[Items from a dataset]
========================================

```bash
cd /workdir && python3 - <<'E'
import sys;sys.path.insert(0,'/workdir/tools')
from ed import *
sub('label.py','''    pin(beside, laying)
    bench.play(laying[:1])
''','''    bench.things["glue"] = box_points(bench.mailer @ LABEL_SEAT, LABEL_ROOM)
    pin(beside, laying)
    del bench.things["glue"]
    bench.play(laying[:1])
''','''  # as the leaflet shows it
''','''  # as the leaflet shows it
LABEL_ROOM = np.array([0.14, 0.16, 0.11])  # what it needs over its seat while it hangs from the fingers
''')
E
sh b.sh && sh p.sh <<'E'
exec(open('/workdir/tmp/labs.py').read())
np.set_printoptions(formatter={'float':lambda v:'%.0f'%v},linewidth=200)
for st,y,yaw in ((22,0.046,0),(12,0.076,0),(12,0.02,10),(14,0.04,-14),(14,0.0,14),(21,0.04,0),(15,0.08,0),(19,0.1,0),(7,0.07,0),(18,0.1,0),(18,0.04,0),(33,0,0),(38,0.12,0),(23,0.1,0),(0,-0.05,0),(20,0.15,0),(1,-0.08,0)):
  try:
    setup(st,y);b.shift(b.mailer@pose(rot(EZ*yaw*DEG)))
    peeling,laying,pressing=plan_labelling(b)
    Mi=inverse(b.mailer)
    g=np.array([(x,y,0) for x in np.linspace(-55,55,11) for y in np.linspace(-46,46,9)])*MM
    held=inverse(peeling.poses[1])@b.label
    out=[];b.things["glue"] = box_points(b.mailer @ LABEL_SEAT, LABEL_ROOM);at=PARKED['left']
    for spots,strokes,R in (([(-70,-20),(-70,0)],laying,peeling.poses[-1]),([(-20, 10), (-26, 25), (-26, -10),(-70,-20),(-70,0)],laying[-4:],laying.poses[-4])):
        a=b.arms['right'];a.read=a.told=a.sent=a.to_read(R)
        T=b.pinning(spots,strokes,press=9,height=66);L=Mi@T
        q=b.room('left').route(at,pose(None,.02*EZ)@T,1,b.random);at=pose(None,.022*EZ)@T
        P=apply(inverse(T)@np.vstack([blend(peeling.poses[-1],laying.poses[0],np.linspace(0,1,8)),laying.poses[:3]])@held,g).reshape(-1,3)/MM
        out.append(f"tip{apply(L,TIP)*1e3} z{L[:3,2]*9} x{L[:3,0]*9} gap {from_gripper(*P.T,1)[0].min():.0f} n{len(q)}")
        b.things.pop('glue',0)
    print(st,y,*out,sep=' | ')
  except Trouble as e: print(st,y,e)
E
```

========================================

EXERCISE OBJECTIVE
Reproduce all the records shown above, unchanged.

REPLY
```bash
cd /workdir && python3 - <<'E'
import sys;sys.path.insert(0,'/workdir/tools')
from ed import *
sub('label.py','''    pin(beside, laying)
    bench.play(laying[:1])
''','''    bench.things["glue"] = box_points(bench.mailer @ LABEL_SEAT, LABEL_ROOM)
    pin(beside, laying)
    del bench.things["glue"]
    bench.play(laying[:1])
''','''  # as the leaflet shows it
''','''  # as the leaflet shows it
LABEL_ROOM = np.array([0.14, 0.16, 0.11])  # what it needs over its seat while it hangs from the fingers
''')
E
sh b.sh && sh p.sh <<'E'
exec(open('/workdir/tmp/labs.py').read())
np.set_printoptions(formatter={'float':lambda v:'%.0f'%v},linewidth=200)
for st,y,yaw in ((22,0.046,0),(12,0.076,0),(12,0.02,10),(14,0.04,-14),(14,0.0,14),(21,0.04,0),(15,0.08,0),(19,0.1,0),(7,0.07,0),(18,0.1,0),(18,0.04,0),(33,0,0),(38,0.12,0),(23,0.1,0),(0,-0.05,0),(20,0.15,0),(1,-0.08,0)):
  try:
    setup(st,y);b.shift(b.mailer@pose(rot(EZ*yaw*DEG)))
    peeling,laying,pressing=plan_labelling(b)
    Mi=inverse(b.mailer)
    g=np.array([(x,y,0) for x in np.linspace(-55,55,11) for y in np.linspace(-46,46,9)])*MM
    held=inverse(peeling.poses[1])@b.label
    out=[];b.things["glue"] = box_points(b.mailer @ LABEL_SEAT, LABEL_ROOM);at=PARKED['left']
    for spots,strokes,R in (([(-70,-20),(-70,0)],laying,peeling.poses[-1]),([(-20, 10), (-26, 25), (-26, -10),(-70,-20),(-70,0)],laying[-4:],laying.poses[-4])):
        a=b.arms['right'];a.read=a.told=a.sent=a.to_read(R)
        T=b.pinning(spots,strokes,press=9,height=66);L=Mi@T
        q=b.room('left').route(at,pose(None,.02*EZ)@T,1,b.random);at=pose(None,.022*EZ)@T
        P=apply(inverse(T)@np.vstack([blend(peeling.poses[-1],laying.poses[0],np.linspace(0,1,8)),laying.poses[:3]])@held,g).reshape(-1,3)/MM
        out.append(f"tip{apply(L,TIP)*1e3} z{L[:3,2]*9} x{L[:3,0]*9} gap {from_gripper(*P.T,1)[0].min():.0f} n{len(q)}")
        b.things.pop('glue',0)
    print(st,y,*out,sep=' | ')
  except Trouble as e: print(st,y,e)
E
```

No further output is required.